What is certain in all this maneuvering is that the two companies are once again owned in part by the same family—and both the Piëchs and the Porsches have benefited from this. As Dietmar Hawranek wrote in
Der Spiegel
in 2009, “The assets of the Porsches and Piëchs have multiplied.
2
Before the investment in Wolfsburg, they
owned 100 percent of Porsche, a small sports-car maker. Now they own more than half of the world’s second-largest automobile group. As dirty as it was, it was an extraordinarily profitable family feud.… The merger places the German-Austrian industrialist clan on a level with the world’s biggest corporate dynasties: the Fords, the Agnellis, and the Peugeots.”

So for the moment, it seems the VW business model will prevail, though this (like everything else in the story) is more complex than meets the eye, and is currently in the midst of change. Volkswagen AG is one big company made up of many individual, smaller ones, and so far, this setup has worked in large part because Volkswagen does not infringe on the other brands, but allows them their freedom in production and design methods, even as the companies share certain
mind-sets and technologies. Hopefully, the same will hold true for Porsche. The challenge for Volkswagen AG is to find a way to continue growing, even as it champions basic German traditions and deeply rooted work methods like joint responsibility and participation (
Mitbestimmung
and
Mitverantworung
). Until now, the guiding force of VW has been sustainability rather than huge profits—even though the huge profits have come—so while they haven’t
made as much money as they might have made with a smaller cost base (in other words, had their business and manufacturing philosophy been predominantly based on the “lean model” as developed by Toyota, and as used by Porsche), they
have
made a profit, and that’s been enough. At the same time, the management
at Volkswagen AG seems to know it must be flexible, that they cannot restrict change as they continue to grow.

Already, Porsche and VW are intermixing in new ways: Michael Macht, an expert in lean production who was once the CEO of Porsche, has recently been named to head the Volkswagen Group’s global network, for instance, and Volkswagen AG has named Matthias Mueller, previously VW’s top car strategist, to be the new CEO of Porsche. But the true test of Volkswagen AG might be how it merges these differing structural models into a new strategy, one that remains
true to the company’s history and methodology while at the same time evolving certain aspects to reflect its new acquisitions. In one sense, the traditional Volkswagen business model has demanded a slowness that can be frustrating. But in another sense, this slowness has been the company’s strength, keeping it from overreaching itself, guaranteeing good engineering and good quality work.

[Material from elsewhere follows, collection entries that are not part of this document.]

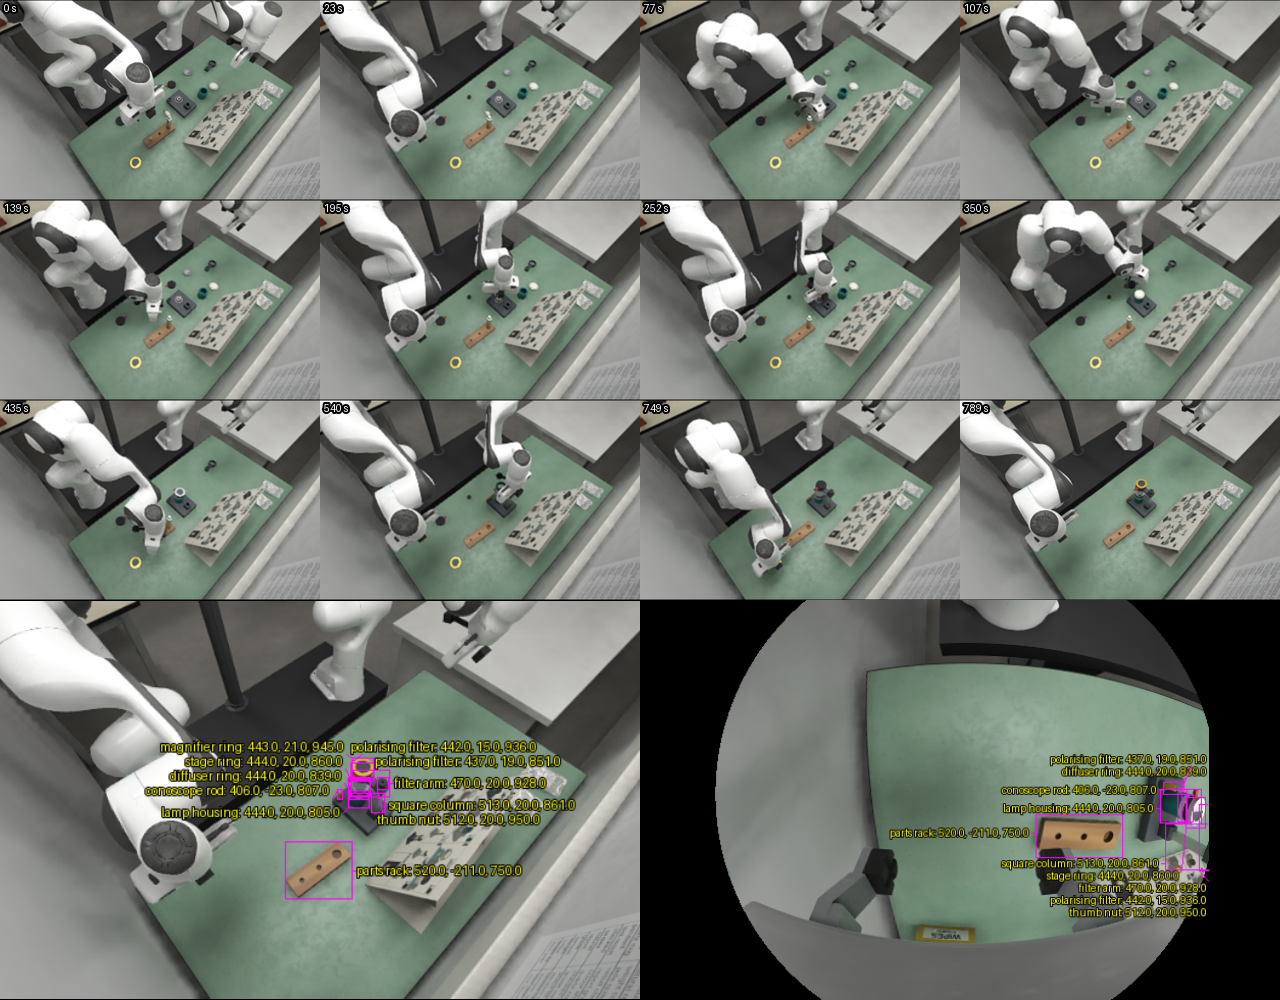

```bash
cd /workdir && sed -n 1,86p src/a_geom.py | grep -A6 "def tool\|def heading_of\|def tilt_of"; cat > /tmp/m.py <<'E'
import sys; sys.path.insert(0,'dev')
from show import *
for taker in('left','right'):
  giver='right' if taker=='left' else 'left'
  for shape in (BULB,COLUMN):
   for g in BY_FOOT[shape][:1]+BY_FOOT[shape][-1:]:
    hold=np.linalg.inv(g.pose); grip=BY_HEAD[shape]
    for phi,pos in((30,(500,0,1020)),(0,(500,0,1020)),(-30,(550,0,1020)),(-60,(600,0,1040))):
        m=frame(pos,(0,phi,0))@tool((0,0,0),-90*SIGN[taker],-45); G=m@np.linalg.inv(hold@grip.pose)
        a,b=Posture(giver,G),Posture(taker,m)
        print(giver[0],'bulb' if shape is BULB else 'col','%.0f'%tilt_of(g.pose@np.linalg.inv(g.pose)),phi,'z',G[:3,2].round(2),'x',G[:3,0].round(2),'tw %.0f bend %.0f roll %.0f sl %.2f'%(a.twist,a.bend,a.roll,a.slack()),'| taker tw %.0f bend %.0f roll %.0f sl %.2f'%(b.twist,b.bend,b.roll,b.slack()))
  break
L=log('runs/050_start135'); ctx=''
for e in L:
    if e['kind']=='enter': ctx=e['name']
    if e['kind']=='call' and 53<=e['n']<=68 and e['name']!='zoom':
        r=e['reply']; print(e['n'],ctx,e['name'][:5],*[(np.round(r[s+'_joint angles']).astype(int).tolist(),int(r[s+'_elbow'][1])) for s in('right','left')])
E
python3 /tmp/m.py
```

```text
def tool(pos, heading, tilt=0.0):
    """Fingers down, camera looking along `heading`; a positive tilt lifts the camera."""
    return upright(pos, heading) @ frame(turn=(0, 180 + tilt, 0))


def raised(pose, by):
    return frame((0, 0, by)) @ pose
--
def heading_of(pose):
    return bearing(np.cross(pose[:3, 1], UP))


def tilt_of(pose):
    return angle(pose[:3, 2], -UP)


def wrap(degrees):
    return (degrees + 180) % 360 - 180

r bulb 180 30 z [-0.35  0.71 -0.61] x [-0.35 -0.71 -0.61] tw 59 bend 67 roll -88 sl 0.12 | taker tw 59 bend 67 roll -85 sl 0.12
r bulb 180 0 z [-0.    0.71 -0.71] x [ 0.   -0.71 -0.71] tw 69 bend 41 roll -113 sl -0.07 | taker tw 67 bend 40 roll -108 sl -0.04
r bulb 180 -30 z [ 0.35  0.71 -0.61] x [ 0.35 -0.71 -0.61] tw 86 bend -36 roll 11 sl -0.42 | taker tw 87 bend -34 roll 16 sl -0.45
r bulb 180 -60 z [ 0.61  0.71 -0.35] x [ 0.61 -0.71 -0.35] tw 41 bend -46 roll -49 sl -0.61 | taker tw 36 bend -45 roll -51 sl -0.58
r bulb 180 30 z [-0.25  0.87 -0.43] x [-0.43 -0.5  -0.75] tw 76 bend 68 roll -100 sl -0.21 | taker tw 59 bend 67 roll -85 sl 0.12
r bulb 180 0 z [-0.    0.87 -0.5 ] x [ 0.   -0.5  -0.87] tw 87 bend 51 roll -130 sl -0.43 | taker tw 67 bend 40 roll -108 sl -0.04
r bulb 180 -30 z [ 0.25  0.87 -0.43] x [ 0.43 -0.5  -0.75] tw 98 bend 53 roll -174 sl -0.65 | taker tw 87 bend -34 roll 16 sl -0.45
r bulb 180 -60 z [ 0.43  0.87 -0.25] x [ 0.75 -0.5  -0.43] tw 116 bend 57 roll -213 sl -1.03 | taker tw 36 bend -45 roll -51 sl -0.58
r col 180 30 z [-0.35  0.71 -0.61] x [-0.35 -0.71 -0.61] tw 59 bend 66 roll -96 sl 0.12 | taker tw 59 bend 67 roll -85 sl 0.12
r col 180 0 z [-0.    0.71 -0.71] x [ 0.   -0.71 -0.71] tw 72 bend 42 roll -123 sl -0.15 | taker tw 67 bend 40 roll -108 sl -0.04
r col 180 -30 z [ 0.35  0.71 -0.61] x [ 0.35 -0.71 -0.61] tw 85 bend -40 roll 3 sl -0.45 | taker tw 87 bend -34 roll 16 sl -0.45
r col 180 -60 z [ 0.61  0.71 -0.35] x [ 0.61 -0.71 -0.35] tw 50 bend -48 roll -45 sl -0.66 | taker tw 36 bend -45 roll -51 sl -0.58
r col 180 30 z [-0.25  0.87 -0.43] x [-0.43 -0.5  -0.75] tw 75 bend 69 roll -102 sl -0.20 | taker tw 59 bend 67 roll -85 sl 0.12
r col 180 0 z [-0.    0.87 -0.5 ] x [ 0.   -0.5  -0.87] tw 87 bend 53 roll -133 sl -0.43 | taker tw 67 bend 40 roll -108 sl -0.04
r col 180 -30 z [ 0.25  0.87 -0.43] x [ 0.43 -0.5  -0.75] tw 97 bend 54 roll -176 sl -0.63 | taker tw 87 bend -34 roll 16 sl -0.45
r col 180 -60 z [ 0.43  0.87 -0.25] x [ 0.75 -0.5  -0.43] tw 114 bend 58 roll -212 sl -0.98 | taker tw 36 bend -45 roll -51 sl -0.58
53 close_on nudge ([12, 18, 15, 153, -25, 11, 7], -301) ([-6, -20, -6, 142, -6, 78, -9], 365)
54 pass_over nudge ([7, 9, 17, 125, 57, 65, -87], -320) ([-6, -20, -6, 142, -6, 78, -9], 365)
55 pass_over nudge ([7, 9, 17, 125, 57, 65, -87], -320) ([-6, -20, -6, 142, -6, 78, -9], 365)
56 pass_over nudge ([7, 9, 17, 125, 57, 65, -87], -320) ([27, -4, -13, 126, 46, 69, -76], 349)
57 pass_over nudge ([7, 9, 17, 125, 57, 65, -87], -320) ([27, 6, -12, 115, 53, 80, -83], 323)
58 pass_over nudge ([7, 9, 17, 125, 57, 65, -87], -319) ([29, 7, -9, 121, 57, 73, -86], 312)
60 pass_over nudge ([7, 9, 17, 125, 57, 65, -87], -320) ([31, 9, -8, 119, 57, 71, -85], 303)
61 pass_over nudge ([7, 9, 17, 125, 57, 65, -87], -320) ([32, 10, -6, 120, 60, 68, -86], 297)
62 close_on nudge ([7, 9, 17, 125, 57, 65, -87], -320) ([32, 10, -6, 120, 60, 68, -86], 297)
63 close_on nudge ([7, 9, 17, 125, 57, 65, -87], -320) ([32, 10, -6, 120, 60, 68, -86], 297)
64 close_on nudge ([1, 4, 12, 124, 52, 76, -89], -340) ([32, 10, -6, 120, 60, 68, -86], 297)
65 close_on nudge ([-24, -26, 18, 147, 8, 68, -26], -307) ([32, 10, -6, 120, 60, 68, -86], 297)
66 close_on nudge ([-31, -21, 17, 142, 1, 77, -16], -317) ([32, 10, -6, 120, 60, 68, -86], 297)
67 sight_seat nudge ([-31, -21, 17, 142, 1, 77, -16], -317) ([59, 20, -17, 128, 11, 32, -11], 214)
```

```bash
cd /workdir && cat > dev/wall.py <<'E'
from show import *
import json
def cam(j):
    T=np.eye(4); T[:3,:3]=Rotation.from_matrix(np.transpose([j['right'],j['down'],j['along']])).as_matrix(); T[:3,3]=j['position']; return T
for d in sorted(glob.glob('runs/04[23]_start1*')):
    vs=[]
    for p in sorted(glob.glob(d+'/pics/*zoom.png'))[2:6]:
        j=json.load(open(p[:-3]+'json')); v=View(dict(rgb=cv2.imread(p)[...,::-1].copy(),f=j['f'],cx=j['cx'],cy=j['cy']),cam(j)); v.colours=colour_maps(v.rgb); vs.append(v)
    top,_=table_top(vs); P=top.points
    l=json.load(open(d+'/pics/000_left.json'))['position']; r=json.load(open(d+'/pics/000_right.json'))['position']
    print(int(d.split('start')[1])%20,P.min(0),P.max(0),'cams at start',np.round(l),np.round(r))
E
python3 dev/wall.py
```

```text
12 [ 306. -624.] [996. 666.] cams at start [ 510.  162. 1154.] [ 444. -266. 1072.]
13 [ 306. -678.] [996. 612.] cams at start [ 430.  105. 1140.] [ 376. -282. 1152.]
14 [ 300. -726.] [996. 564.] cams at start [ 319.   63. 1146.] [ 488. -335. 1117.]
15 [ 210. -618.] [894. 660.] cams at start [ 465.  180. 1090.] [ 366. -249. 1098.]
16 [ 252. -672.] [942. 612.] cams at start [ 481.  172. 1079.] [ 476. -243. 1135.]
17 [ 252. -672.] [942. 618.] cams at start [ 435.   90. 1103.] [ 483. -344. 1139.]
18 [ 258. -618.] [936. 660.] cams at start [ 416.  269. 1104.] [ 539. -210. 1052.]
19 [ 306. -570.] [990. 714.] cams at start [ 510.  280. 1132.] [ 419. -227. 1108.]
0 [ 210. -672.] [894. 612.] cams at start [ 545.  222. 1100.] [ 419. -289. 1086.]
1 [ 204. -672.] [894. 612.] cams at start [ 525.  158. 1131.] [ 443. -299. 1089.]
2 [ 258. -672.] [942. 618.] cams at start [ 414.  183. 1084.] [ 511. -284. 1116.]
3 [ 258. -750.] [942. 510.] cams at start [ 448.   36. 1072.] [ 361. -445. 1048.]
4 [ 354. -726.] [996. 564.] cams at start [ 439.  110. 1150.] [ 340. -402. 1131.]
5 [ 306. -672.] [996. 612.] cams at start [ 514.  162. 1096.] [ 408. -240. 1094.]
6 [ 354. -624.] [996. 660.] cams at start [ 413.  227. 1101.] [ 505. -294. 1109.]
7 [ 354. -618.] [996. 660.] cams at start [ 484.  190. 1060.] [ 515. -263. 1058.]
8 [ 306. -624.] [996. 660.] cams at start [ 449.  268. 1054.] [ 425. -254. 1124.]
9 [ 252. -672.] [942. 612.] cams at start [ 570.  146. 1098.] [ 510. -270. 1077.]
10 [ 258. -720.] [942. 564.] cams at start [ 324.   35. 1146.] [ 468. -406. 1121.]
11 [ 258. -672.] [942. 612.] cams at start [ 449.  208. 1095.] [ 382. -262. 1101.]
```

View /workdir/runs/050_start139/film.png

German-born economist Fritz Schumacher once wrote, “Character … is formed primarily by a man’s work.
3
And work, when properly conducted in conditions of human dignity and freedom, blesses those who do it and equally their products.” Every big company is now trying to find the right balance in this sense—the
balance between becoming big while at the same time attending to the details, because the details are what will ultimately make or break them—and VW is no different. In the global automotive market, VW is second only to Toyota when it comes to profits and units sold, and VW’s chief executive has promised to surpass Toyota by 2018. Volkswagen now talks about becoming the biggest and most profitable car company in the world. In fact, this has become a kind of slogan of
VW’s, and lately, they say it often.